Appealing to male customers also informed the hiring process. When waitress vacancies opened at a former workplace in France, Caroline witnessed looks being taken into consideration, rather than just the women’s experience and skills.

‘They would see if the girl was pretty or not – probably 50% of the CV or what they were looking for was “Does she look good?” and it was openly talked about, like “Oh we can’t have this girl, she’s not pretty”.’

Caroline says she has also been paid less for holding the same job title as male colleagues and has experienced false gestures of equality, which she compares to companies that ‘put a little recycled paper on your label just to put a premium price on your wine’.

‘This could equate to restaurants or companies that put female presence on their team at the forefront because it looks good for their customers, but many times the female employees are paid less for doing the same job and having the same workload as their male colleagues,’ she explains.

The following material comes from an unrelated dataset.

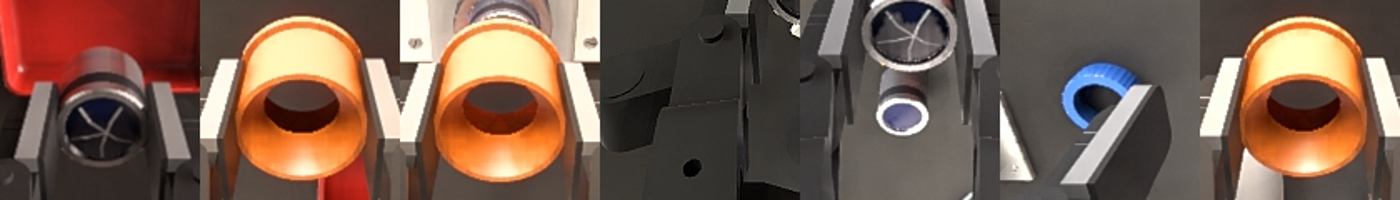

‘I have experienced this first hand and witnessed this too, as many female friends that work as bartenders and sommeliers have experienced the same.’

Since moving out of hospitality to work in a startup, Caroline says she’s felt more ’empowered’ and counts herself lucky when she hears stories from female drinks industry friends.

Ultimately, women in the industry bear the mental load of these oh-so-common experiences of sexism.

‘Some days it makes you really humiliated, like I study so much, like it’s not my first language – I speak French, I speak English – I try so hard to be here and this person doesn’t even know and is discarding me,’ Caroline says.

‘It can make you feel really low.’

When we contacted official drinks unions and charities to comment on the issue of sexism in the industry, all were reluctant or didn’t feel able to comment due to a lack of research.

If the bodies who have the authority to freely lead a conversation on sexism in the drinks world are hesitant, who will take on that task to drive change?

As has happened in the past, it falls to the women themselves.

Joe Fattorini was contacted for comment but did not respond. We will update this article if a statement is received.